Immunotherapies have become one of the most promising and critical cancer treatment strategies and have transformed the clinical outcomes for multiple solid tumors [43]. Emerging evidence has highlighted the essential roles of TEX in durable clinical responses to ICB therapy [18, 27]. For example, responders to ICB therapy show amplification of precursor or progenitor exhausted T cells, which is not observed in non-responders [28]. In this study, integrative analysis of ICB-treated bulk and single-cell RNA-seq datasets reveals that transcriptional changes of TEX are associated with the response to ICB immunotherapy. Inspired by these observations, using an ensemble deep-learning computational framework and larger ICB-treated cohorts, we identified 16 essential TEX-related genes (ITGs) associated with ICB efficacy. Some of the 16 ITGs are consistent with previous knowledge that TCF-1, TOX, PD-1, and TIM-3, known key factors for regulating T-cell exhaustion [38, 44,45,46,47], are potential predictors for ICB efficacy.
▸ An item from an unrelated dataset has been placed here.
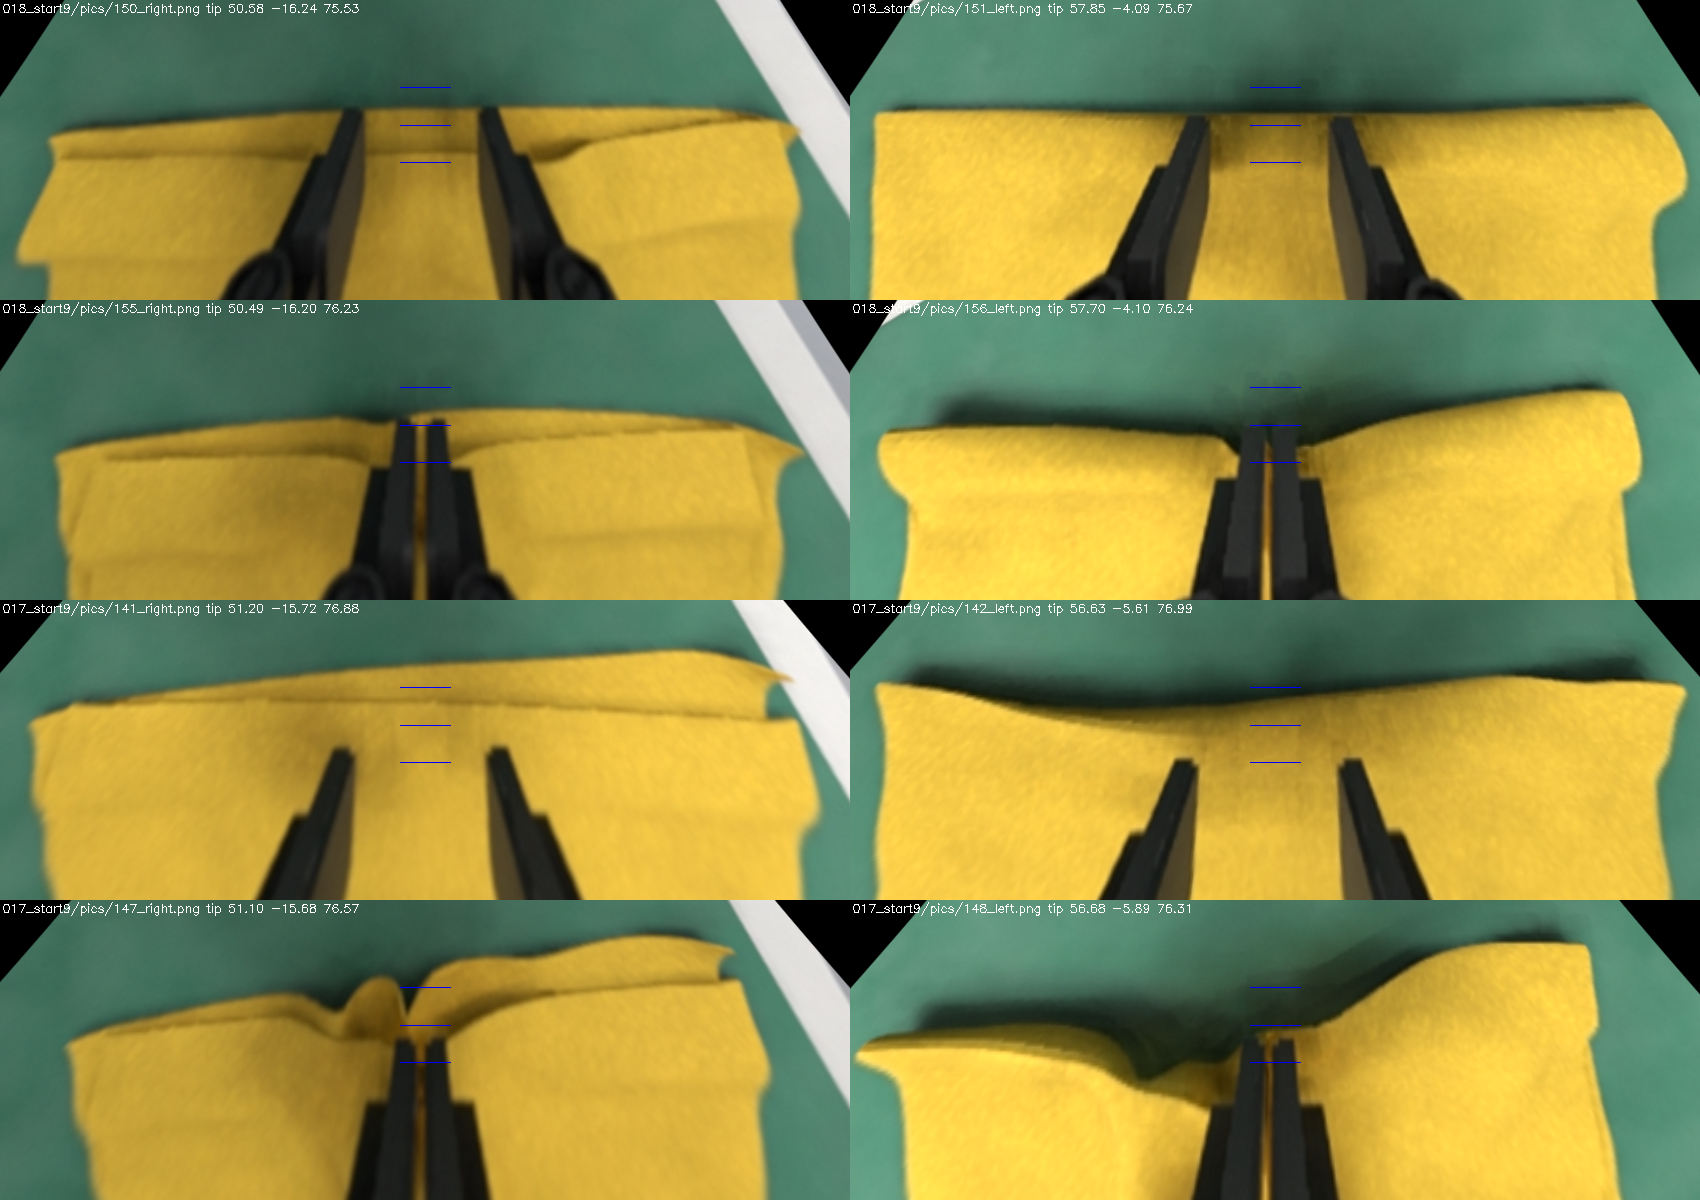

Despite recent efforts and the discovery of potential biomarkers for ICB response, the predictive performance is far from satisfactory. Here, we developed a TEX-dependent predictor of response to ICB immunotherapy (MLTIP) by integrating 16 ITGs via the machine-learning method. The MLTIP was trained from pre-treatment tumor profiles in the Riaz cohort, and displayed high sensitivity and specificity in predicting clinical response to ICB and OS across different cohorts and cancer types. Compared with other state-of-the-art signatures, the MLTIP outperformed them with superior discriminatory power in distinguishing responders from non-responders and achieved a better prognostic performance in different cohorts across multiple cancer types, implying that the MLTIP is robust and may become a competitive tool for identifying patients who benefit from ICB immunotherapy.

Our study has a few limitations. First, we focused primarily on the transcriptional programs of TEX with ICB response due to the unavailability of a multi-omics immunotherapy dataset. Therefore, integrating a multi-omics landscape of intratumoral TEX heterogeneity will improve prediction performance. Second, although TEX is mainly responsible for tumor immune escape and resistance to ICB, it is known that ICB responses were influenced by multi-dimensional interactions between the tumor, the immune system, and other systemic factors [17, 48, 49]; therefore, a combination of other existing biomarkers might be more informative for response prediction. Finally, our study relied on retrospective ICB cohorts limited to several cancer types, future prospective studies covering more cancer types are required to validate our findings.

In conclusion, we developed and validated a TEX-dependent predictor of response to ICB immunotherapy (MLTIP) by integrating 16 ITGs via the machine-learning method. The MLTIP demonstrated superior performance in predicting response to ICB immunotherapy and clinical outcomes before the administration. Therefore, the present study suggests that the TEX-dependent predictor of response to ICB immunotherapy could be a promising tool to guide personalized immunotherapy for cancer patients and improve their clinical outcomes.